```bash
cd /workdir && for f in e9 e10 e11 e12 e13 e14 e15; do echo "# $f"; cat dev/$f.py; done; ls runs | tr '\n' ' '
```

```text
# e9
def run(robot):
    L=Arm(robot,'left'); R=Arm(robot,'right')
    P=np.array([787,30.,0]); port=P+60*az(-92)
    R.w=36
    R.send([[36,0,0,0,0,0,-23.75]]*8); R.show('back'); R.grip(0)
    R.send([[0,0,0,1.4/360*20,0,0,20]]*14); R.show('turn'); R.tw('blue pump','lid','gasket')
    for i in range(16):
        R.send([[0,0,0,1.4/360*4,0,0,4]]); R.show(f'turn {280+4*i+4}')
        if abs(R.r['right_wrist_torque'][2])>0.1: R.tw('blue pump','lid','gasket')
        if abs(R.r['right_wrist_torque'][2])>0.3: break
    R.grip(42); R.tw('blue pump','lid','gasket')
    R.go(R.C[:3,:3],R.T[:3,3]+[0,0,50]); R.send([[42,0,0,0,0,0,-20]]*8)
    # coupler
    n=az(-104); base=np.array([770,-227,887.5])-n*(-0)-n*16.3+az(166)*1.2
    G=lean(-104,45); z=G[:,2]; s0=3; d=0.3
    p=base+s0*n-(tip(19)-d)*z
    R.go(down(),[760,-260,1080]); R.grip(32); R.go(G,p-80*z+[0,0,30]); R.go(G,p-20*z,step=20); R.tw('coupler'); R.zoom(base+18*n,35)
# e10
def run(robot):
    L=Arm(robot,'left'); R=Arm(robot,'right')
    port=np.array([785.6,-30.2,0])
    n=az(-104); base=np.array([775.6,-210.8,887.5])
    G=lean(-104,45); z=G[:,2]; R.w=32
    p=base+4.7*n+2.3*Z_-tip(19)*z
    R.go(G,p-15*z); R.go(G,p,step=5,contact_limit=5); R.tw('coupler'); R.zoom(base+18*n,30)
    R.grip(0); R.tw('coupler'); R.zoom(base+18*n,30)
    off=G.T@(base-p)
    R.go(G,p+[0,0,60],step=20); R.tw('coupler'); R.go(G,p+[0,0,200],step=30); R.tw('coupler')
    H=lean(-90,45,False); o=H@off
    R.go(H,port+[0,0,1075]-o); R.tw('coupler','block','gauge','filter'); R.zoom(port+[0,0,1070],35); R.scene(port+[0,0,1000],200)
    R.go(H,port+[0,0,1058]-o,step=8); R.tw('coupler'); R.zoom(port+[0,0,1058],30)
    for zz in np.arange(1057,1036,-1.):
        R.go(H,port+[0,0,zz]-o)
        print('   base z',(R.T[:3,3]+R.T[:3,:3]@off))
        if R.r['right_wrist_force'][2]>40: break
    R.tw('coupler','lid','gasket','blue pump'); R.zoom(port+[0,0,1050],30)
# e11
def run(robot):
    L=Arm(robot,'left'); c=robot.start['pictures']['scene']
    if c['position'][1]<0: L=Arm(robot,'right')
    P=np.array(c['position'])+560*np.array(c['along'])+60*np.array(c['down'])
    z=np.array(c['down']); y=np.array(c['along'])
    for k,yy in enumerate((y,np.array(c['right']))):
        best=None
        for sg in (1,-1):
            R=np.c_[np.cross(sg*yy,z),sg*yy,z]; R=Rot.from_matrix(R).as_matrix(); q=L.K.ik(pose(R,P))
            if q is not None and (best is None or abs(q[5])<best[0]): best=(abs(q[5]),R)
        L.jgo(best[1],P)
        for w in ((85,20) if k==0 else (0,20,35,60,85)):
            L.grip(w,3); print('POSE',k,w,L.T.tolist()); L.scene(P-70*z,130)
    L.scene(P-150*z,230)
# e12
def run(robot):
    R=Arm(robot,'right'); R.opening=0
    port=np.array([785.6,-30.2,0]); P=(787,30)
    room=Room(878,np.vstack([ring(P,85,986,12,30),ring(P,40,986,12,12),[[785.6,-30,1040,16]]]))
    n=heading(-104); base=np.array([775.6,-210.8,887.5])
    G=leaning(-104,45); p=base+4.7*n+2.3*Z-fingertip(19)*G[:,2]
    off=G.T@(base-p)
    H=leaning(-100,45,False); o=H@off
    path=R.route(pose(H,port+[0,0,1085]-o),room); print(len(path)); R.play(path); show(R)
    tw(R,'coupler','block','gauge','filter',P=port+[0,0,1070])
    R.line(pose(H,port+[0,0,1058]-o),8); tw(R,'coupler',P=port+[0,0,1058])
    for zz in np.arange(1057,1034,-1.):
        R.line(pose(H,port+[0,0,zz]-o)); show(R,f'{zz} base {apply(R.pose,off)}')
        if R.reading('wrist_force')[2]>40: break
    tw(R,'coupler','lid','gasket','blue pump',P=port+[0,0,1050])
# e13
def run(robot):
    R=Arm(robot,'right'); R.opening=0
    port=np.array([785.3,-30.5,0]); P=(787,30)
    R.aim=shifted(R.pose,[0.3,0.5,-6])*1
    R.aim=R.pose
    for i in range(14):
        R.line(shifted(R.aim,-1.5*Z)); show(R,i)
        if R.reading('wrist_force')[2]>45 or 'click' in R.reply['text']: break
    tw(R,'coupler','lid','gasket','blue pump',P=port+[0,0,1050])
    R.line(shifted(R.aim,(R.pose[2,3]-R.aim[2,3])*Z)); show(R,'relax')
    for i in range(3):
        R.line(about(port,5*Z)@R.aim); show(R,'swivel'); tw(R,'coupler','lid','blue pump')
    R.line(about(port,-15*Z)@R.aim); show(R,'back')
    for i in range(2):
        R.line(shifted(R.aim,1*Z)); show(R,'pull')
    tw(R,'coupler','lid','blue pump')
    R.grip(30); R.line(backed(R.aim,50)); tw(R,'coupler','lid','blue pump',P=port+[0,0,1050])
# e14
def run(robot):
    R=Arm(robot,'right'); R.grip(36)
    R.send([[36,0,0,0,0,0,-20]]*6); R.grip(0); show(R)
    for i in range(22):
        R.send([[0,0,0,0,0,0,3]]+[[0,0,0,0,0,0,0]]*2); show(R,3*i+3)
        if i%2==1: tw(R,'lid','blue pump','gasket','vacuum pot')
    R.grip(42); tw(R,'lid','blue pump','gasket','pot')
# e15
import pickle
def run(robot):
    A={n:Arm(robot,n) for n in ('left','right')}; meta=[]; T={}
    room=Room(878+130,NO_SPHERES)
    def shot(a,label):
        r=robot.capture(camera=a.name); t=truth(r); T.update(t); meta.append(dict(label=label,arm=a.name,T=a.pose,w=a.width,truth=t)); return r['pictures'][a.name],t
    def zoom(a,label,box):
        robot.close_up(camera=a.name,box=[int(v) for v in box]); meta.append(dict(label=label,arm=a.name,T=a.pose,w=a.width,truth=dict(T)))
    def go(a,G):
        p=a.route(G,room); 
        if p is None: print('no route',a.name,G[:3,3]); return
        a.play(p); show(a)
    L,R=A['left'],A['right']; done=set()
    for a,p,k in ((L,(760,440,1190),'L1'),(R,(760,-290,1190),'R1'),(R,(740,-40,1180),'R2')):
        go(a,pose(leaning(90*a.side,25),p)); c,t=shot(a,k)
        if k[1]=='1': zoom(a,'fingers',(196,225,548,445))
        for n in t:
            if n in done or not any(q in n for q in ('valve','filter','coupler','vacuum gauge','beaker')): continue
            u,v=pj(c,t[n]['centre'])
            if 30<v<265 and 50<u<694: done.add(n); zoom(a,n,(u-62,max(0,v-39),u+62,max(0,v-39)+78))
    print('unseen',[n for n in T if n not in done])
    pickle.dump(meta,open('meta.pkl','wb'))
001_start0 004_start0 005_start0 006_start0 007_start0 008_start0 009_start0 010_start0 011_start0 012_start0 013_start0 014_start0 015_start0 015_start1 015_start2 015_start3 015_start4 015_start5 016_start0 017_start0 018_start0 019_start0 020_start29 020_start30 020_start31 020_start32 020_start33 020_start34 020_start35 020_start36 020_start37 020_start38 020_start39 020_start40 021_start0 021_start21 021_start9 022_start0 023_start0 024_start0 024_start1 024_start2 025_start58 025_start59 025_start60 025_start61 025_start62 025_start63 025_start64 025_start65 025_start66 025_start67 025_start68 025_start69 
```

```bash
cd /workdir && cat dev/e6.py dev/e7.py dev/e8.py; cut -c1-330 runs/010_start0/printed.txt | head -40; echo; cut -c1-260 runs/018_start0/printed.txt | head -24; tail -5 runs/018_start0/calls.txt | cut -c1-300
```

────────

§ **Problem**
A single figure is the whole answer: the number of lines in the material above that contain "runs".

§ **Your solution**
2